Even though space shuttles in orbit seemingly portray their inhabitants to experience zero gravity, the term ‘zero gravity’ does not accurately describe this spectacle.

The feeling of weightlessness results from the space shuttle escaping far enough from the gravitational force field of the Earth to be in orbit. The further the shuttle moves from the center of the Earth, the less gravitational pull the Earth has on the space shuttle. But this does not mean there is no longer any attraction between the two bodies.

To really understand how all this works, let’s first figure out how the mass, weight, and density of an object relate to gravity.


The mass of an object is the fundamental measure of the amount of matter within it. Although definitions may vary, it’s important to understand that this quantity is what makes one object unique from another. Generally speaking, the gravitational field strength is directly proportional to an object’s mass. The greater the mass, the greater the field strength.


The weight of an object will vary if its distance from the center of the Earth is changed at any given instant, which can be attributed to the gravitational pull between the two bodies. Simply put, the weight of an object can be defined as the gravitational force exerted by one object on the mass of another and vice versa. For example, at 125 miles above the Earth’s surface, the gravity an astronaut experience is only 94% of what they would experience on Earth (1).

The formula for Weight (w) equates to Mass (m) · Acceleration of Gravity (g), and the only changeable variable here is the acceleration of gravity as its value is dictated by the distance between one object and another. As such, the weight of an object will be ever-changing while floating through the darkness of space.

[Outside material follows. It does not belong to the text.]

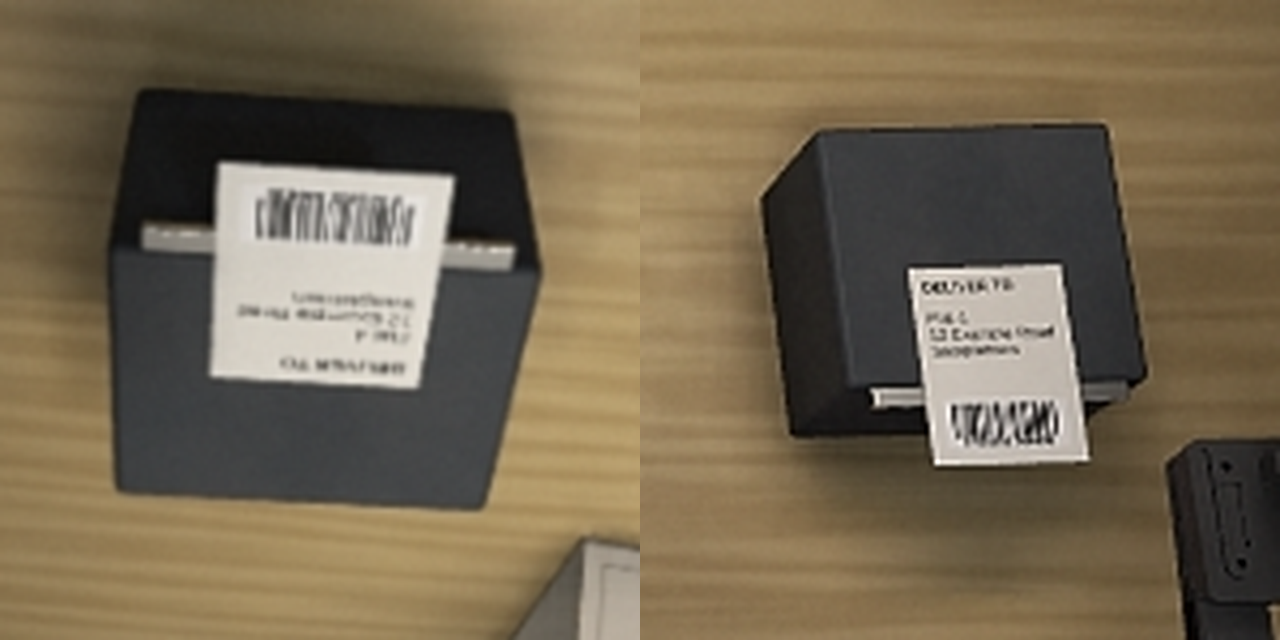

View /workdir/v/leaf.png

Contrary to popular belief, or just what most of us are taught in school, density can actually be split into two types: ‘weight density’ and ‘mass density.’

When we use the term ‘density’, it usually refers to mass density. This is because mass density forms the basis of scientific evaluations, as it quantifies the mass of an object per unit volume (e.g., cubic centimetres), and this will never change. For example, under the metric system, the density of water is approximately 1g per cubic centimetre at 4°C.

Weight density, on the other hand, is referred to as ‘specific weight’ or ‘unit weight’, with its units being weight (newton) per unit volume of a material. Similar to weight, specific weight is subject to change depending on the acceleration of gravity.

The density of an object compared to another will influence its behaviour in a given gravitational force field. Although the gravity of the Earth will, without a doubt, exert its force on a helium-filled balloon, this balloon will fly towards the sky without stopping, as helium molecules are less dense (lighter) than the oxygen and nitrogen molecules of our atmosphere (2).

Although not to be mistaken, the capability of astronauts to float around in their space shuttles does not mean they are less dense than what surrounds them (space is a vacuum). So then why do they float anyways?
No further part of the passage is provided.